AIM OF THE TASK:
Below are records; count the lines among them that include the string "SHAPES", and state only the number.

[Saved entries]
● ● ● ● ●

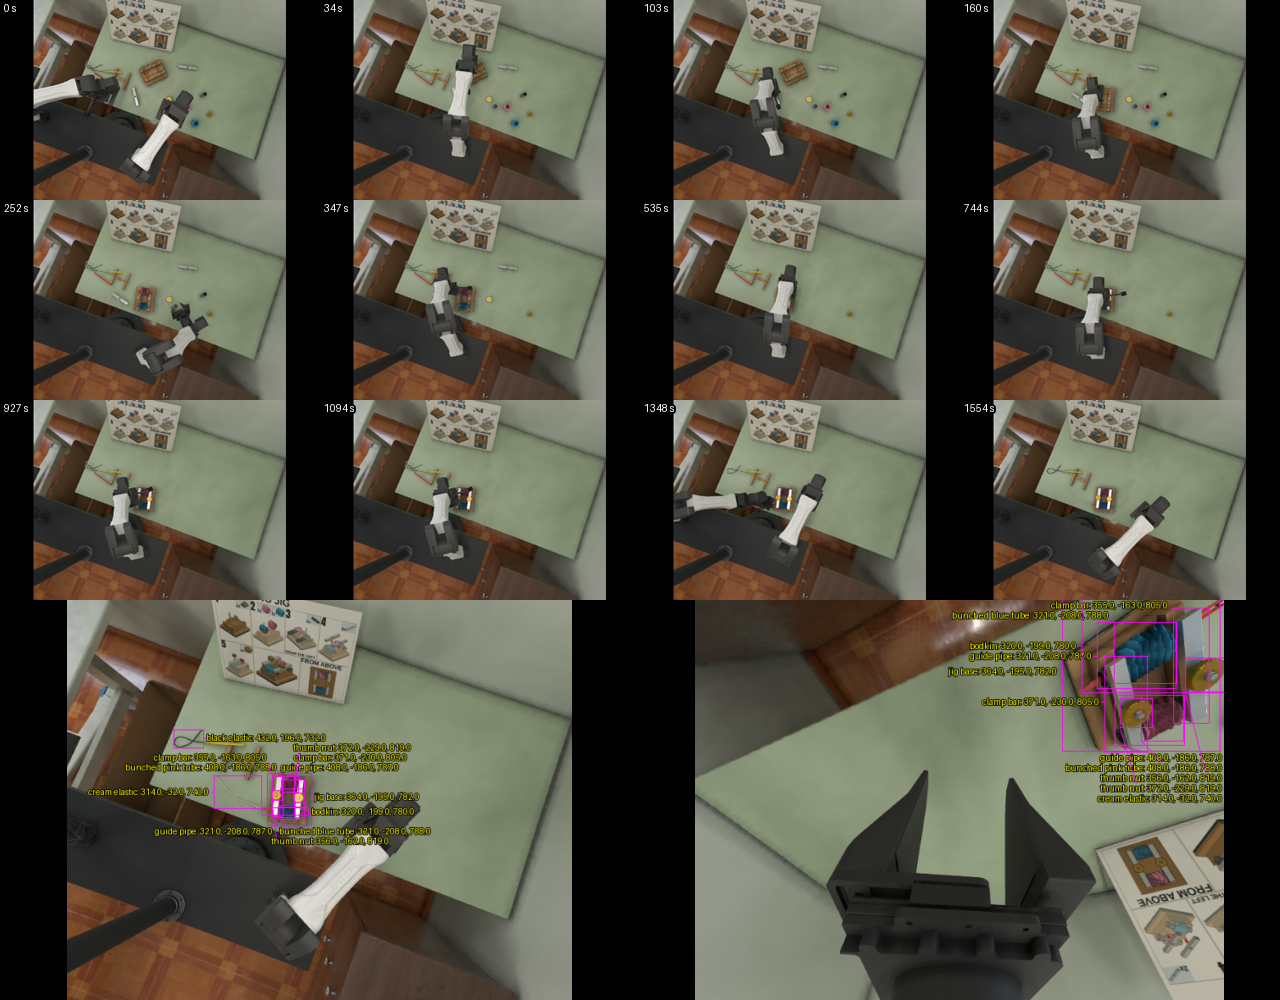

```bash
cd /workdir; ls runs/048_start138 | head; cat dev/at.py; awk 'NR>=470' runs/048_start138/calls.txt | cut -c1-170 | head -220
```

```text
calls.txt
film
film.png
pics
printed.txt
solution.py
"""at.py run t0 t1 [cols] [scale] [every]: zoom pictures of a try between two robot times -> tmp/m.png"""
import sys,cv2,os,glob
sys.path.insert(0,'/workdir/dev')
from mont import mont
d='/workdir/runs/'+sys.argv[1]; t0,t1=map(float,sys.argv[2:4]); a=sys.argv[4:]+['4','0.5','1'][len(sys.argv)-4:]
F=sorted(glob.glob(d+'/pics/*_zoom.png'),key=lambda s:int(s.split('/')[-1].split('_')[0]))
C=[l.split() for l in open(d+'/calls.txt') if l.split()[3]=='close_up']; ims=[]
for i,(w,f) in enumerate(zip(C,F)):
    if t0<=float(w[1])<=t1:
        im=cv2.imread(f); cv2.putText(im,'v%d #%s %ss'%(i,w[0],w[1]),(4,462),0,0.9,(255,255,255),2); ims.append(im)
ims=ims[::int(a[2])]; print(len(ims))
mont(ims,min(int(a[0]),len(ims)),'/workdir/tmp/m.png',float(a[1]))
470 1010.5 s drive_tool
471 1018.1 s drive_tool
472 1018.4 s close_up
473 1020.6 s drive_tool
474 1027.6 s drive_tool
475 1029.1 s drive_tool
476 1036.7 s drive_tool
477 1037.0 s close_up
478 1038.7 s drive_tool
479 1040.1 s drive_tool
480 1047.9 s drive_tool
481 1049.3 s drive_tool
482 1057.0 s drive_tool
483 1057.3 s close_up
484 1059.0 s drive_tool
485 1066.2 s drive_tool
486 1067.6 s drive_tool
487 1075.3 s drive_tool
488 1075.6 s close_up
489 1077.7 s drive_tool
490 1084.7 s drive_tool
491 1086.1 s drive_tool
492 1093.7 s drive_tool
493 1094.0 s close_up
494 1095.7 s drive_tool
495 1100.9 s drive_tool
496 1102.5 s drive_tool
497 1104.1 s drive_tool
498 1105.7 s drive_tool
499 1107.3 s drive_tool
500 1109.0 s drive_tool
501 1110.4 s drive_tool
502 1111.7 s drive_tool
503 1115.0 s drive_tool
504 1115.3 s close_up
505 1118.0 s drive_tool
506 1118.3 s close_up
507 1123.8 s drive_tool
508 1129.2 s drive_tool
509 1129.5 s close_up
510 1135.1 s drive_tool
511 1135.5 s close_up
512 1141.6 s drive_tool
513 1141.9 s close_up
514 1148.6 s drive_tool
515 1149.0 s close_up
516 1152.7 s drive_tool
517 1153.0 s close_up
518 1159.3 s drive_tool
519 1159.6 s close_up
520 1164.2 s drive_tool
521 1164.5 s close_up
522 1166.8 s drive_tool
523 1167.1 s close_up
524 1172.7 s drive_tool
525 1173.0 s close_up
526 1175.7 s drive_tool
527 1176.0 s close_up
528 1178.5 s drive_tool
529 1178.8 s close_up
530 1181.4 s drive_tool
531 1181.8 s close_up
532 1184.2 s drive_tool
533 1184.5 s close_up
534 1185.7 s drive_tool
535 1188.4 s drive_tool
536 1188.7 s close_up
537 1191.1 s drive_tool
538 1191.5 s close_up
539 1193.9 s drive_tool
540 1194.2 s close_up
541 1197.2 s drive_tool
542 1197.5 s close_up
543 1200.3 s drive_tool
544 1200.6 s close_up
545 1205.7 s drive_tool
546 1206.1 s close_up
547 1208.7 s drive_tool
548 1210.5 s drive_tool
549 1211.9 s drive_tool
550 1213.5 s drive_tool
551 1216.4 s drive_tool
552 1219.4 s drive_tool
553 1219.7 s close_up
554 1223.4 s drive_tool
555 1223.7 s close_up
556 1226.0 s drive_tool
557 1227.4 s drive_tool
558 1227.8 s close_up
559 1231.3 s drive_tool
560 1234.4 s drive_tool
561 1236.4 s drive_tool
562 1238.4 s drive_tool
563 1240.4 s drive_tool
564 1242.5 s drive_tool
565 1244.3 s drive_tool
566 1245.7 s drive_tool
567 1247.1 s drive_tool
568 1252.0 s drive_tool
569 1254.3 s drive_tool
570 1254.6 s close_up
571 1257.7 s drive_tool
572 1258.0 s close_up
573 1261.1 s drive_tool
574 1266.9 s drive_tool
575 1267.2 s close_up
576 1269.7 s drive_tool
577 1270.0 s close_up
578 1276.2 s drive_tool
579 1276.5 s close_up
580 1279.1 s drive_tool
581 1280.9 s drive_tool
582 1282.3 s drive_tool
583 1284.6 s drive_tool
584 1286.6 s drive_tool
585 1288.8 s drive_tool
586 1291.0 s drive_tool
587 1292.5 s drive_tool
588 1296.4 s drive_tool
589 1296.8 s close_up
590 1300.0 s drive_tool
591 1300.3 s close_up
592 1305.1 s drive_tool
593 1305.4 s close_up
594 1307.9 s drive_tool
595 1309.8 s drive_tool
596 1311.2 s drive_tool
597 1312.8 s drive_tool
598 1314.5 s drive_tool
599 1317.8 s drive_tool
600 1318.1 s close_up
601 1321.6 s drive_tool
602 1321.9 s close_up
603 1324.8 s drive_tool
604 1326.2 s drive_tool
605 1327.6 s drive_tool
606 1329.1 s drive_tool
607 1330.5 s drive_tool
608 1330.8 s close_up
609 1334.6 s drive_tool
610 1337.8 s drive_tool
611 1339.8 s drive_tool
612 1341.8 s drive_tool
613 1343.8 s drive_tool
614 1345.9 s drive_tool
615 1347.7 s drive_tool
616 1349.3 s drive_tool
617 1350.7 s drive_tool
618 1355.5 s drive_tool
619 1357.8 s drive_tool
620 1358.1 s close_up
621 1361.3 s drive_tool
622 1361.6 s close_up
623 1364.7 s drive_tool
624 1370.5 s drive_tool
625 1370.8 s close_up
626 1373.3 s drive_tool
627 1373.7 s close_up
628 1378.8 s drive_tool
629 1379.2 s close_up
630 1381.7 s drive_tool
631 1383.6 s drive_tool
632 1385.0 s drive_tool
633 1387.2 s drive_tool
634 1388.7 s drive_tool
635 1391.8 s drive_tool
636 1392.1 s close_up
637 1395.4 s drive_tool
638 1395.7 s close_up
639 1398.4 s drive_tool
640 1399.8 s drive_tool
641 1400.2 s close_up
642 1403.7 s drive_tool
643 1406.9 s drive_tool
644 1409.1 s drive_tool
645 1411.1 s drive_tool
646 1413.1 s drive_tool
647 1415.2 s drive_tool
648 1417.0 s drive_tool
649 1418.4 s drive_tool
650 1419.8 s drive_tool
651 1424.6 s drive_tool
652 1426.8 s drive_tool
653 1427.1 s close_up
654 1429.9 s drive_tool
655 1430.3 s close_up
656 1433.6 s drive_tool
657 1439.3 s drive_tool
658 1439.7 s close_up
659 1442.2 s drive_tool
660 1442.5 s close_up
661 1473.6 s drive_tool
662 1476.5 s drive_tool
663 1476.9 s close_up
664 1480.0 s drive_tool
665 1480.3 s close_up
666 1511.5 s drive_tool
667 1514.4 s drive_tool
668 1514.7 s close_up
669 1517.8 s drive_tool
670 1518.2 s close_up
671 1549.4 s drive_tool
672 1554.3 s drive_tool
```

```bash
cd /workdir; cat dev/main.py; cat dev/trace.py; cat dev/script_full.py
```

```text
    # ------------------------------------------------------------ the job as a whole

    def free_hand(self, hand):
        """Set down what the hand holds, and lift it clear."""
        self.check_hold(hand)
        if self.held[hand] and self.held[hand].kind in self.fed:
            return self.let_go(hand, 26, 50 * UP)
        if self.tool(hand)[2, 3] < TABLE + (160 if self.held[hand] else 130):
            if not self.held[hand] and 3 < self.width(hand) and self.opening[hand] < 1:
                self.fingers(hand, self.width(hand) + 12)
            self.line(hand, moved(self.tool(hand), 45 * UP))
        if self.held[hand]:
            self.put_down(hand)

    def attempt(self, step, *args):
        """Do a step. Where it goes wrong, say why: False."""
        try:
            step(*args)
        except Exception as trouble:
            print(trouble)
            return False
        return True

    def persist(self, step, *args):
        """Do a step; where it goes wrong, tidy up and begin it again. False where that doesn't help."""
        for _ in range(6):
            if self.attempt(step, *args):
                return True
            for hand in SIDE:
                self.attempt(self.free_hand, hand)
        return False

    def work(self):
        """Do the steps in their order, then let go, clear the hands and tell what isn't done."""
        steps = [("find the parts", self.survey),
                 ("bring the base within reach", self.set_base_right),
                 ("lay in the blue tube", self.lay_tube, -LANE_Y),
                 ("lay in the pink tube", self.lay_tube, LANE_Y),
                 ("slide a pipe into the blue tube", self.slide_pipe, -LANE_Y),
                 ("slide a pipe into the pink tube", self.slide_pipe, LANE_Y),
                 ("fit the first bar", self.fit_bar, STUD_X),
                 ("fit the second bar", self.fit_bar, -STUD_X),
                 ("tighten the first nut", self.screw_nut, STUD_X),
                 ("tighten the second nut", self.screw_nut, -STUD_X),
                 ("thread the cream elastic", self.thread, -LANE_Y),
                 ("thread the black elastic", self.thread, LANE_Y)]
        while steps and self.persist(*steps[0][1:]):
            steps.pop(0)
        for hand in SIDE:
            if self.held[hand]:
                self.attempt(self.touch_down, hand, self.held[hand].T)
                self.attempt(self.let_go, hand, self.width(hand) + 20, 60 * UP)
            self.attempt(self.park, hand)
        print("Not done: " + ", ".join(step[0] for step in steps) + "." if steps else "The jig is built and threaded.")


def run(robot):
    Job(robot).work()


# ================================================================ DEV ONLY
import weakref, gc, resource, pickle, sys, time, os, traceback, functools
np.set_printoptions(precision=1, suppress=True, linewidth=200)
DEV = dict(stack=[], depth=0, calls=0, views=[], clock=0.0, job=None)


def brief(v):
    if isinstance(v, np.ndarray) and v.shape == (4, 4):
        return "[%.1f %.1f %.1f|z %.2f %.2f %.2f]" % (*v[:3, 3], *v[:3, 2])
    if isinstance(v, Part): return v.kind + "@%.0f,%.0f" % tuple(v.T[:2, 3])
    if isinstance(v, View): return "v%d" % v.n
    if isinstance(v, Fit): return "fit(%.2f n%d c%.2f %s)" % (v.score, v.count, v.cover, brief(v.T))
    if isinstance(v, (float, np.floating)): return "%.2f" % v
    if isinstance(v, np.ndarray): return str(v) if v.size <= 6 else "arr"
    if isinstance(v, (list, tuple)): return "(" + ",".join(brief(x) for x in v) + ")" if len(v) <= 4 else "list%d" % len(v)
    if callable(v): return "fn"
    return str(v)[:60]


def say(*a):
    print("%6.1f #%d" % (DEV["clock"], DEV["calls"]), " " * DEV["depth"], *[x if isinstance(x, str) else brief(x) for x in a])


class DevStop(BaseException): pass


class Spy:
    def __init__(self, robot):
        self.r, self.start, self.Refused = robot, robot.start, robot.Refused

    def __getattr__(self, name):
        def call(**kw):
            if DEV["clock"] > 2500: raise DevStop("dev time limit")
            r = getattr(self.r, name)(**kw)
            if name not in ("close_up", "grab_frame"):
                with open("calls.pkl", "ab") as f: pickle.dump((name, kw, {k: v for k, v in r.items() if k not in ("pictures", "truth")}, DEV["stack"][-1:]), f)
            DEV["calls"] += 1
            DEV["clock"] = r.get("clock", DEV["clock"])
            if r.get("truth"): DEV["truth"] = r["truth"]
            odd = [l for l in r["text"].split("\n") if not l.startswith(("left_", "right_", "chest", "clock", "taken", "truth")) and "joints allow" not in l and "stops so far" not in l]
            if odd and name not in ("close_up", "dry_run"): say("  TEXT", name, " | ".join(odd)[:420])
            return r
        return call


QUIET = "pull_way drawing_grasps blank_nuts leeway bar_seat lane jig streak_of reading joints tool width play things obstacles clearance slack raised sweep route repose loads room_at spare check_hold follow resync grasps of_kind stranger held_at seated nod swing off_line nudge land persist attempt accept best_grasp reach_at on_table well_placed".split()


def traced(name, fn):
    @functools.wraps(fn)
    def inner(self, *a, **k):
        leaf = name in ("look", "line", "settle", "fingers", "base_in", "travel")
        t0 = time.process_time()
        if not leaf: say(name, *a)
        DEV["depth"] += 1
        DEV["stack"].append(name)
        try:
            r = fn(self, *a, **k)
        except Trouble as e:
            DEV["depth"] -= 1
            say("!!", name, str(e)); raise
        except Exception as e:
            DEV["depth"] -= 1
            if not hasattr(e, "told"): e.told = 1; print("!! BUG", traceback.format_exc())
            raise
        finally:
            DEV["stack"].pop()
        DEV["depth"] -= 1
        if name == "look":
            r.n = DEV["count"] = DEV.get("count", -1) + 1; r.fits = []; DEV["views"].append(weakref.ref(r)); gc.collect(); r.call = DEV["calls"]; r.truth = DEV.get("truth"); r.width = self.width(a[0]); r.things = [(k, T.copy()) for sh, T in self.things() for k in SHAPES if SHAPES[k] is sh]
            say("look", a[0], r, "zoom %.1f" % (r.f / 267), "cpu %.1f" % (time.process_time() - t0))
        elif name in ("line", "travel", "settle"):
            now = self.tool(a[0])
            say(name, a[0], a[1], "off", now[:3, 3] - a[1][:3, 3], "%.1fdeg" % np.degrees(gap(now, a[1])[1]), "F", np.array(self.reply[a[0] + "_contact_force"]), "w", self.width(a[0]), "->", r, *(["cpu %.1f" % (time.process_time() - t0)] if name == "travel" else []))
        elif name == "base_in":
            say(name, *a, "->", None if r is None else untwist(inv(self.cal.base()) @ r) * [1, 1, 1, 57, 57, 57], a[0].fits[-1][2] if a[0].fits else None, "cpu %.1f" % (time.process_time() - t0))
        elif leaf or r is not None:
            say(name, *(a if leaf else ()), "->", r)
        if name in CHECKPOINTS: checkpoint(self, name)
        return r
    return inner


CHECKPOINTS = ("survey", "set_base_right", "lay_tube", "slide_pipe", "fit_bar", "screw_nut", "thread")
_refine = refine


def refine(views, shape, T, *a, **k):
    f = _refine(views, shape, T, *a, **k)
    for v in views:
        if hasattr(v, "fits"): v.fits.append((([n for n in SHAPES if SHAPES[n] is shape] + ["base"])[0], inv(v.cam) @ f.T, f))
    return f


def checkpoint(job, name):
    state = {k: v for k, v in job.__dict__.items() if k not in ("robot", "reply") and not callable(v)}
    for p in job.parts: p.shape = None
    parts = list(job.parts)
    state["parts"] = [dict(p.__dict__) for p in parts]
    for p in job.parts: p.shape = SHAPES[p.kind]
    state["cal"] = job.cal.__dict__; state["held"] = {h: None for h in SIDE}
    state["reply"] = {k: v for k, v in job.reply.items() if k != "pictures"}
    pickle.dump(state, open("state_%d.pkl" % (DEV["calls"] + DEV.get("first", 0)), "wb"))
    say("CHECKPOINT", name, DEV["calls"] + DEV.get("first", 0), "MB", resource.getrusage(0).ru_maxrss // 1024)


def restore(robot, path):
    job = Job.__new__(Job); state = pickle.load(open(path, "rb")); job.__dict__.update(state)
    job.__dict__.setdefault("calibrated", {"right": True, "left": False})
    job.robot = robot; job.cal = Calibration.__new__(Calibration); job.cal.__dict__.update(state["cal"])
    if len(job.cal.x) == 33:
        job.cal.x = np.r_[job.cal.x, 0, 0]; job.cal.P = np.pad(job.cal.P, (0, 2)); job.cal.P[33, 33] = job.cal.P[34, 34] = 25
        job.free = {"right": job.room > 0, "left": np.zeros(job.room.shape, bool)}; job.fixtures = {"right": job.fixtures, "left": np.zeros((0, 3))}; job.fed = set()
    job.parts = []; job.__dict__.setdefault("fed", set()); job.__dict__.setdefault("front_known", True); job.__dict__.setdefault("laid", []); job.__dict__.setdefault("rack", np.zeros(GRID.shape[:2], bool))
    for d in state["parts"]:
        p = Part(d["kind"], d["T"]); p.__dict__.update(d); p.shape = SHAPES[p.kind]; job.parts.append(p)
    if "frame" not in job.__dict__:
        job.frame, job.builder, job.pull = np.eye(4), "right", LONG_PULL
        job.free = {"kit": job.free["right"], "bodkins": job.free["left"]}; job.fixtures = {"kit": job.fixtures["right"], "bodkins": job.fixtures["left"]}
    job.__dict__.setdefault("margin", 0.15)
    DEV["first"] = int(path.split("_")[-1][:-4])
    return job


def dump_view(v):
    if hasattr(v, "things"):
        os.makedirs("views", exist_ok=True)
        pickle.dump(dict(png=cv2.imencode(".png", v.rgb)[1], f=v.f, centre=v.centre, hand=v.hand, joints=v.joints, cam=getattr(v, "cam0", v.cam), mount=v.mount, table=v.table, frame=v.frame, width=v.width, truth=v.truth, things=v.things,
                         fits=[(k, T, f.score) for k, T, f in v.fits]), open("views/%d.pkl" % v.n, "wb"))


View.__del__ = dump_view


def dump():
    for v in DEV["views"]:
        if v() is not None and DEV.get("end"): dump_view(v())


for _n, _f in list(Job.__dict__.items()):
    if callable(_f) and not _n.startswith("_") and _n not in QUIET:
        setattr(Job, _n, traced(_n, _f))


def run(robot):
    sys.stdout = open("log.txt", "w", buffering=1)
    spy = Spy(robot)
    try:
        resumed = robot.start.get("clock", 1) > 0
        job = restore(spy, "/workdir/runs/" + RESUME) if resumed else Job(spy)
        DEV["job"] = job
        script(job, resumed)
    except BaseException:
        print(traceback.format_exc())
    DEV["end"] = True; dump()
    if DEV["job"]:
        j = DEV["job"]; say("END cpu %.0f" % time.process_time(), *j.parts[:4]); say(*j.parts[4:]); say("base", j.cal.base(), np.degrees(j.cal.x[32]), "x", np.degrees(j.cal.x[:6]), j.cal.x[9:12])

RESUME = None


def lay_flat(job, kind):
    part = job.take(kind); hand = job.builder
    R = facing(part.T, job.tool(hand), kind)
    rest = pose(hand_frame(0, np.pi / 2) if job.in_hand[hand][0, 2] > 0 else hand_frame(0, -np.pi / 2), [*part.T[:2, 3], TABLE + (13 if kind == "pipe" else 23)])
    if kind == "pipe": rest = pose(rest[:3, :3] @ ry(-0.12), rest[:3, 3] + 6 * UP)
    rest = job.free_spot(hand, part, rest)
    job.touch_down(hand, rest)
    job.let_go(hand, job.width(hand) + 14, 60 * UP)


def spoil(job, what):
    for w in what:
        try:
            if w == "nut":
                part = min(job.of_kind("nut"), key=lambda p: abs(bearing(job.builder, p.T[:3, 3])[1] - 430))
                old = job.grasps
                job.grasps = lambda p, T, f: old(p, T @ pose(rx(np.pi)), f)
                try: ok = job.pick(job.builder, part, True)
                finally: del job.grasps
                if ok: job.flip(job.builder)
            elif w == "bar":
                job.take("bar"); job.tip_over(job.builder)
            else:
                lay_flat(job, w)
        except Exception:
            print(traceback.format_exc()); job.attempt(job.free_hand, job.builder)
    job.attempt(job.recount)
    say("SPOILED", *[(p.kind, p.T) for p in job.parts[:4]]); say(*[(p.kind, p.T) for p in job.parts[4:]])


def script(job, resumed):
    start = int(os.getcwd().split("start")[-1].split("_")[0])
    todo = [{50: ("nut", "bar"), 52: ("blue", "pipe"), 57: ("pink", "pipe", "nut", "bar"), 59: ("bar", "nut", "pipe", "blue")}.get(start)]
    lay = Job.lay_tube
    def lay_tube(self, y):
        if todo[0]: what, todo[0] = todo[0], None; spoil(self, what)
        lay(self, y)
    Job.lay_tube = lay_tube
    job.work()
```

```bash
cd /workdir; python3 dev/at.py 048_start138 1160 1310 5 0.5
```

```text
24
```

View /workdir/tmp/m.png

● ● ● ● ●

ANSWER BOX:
4